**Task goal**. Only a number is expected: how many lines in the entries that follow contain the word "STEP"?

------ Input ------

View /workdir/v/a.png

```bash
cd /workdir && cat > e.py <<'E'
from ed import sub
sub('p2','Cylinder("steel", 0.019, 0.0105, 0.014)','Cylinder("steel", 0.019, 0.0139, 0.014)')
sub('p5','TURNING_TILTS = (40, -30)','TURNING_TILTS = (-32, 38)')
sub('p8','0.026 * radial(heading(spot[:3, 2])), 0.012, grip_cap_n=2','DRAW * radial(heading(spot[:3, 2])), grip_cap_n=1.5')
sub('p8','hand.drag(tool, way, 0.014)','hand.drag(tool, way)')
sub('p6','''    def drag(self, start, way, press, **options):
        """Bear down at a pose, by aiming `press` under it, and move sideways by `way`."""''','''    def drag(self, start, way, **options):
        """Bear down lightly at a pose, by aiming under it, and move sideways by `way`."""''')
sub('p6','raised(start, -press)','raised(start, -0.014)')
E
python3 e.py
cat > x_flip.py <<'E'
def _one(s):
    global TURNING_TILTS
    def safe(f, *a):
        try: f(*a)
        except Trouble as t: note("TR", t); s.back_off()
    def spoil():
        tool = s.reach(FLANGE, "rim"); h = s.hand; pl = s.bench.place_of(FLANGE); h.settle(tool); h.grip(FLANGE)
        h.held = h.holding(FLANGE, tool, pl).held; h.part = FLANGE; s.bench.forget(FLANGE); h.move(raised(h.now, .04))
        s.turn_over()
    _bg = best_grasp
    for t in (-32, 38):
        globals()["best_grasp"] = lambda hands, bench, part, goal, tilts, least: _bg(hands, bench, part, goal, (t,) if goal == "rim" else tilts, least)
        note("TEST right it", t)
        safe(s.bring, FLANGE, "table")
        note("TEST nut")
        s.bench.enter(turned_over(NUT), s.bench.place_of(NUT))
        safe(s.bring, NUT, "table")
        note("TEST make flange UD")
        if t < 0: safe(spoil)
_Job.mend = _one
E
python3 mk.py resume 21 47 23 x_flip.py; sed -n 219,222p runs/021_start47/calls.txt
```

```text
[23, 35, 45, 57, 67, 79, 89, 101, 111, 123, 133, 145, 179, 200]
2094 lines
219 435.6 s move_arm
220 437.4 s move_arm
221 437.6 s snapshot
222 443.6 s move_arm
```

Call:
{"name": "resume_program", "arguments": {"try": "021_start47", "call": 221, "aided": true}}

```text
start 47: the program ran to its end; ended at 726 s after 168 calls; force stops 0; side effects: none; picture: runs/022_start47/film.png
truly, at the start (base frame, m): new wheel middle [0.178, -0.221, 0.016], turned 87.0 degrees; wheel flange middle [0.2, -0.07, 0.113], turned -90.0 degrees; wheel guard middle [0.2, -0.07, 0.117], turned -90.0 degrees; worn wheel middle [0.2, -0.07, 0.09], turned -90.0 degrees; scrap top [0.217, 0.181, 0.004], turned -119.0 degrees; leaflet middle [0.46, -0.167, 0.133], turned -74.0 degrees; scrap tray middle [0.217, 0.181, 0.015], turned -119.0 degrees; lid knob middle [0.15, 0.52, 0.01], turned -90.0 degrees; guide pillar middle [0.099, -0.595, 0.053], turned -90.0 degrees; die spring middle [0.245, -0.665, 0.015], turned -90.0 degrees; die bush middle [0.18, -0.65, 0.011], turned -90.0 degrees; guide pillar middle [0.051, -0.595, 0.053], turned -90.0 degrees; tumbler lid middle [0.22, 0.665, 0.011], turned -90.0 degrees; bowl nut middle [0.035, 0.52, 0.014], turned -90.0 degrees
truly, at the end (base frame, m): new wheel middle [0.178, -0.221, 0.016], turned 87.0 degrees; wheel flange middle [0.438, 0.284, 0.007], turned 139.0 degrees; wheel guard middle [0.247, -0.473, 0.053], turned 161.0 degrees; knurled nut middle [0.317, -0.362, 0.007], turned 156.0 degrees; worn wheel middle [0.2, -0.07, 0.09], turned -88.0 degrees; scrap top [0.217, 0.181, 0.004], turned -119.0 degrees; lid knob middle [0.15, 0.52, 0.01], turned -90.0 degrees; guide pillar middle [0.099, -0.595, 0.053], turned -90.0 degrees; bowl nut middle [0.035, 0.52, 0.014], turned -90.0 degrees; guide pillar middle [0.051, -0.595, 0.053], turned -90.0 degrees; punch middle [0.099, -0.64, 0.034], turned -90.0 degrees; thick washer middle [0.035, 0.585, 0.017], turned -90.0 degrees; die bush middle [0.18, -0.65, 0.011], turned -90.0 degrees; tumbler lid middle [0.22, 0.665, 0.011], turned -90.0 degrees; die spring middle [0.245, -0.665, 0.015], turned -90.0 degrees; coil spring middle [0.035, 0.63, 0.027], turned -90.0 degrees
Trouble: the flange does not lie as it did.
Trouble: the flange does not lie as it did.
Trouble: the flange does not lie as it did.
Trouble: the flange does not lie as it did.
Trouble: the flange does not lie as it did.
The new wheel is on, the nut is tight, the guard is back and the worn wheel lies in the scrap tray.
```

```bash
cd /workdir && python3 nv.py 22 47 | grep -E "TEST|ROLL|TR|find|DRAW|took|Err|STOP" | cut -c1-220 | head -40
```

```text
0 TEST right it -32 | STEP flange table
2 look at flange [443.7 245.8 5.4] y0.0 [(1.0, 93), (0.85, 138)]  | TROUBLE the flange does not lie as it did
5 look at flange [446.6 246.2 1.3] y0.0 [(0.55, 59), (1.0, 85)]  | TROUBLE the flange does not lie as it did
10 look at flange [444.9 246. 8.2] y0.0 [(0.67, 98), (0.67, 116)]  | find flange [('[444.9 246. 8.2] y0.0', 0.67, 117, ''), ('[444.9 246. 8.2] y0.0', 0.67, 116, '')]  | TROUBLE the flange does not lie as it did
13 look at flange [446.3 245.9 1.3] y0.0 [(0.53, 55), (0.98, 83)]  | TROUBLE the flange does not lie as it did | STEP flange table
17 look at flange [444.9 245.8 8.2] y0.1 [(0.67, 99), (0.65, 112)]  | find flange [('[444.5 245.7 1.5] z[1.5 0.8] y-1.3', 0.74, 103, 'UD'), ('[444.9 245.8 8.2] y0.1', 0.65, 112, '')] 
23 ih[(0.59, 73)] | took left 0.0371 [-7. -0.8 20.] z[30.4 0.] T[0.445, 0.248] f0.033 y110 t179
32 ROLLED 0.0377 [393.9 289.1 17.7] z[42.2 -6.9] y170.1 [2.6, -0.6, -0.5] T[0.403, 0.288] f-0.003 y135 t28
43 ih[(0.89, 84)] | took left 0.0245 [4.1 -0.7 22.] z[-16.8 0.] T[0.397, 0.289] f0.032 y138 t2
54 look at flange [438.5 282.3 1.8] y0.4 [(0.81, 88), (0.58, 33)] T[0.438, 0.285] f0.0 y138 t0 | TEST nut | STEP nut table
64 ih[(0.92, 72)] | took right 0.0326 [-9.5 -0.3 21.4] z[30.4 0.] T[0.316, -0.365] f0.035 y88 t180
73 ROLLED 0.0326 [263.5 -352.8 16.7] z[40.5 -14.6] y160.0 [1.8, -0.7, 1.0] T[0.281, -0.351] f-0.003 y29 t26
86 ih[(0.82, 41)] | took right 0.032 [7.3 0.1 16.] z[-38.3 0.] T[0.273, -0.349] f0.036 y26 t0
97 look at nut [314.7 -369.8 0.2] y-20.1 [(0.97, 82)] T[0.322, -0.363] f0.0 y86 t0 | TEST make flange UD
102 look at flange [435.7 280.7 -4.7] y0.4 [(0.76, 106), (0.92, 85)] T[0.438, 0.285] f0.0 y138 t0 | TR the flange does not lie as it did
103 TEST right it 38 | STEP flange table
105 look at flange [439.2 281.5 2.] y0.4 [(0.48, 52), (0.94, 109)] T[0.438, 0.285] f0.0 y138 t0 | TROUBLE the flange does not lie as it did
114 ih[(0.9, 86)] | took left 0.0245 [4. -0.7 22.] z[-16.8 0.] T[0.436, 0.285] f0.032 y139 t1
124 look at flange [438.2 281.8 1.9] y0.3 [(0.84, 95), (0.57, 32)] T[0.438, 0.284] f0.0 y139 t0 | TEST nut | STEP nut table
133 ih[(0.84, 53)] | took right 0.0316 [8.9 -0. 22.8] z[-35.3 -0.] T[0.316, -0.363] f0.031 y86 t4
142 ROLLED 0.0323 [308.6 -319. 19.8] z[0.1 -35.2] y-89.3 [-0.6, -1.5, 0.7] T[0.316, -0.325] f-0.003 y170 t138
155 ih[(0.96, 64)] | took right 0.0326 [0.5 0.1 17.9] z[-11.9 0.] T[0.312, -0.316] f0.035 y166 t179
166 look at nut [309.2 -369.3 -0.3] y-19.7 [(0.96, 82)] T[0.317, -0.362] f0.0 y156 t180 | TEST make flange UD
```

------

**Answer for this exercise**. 5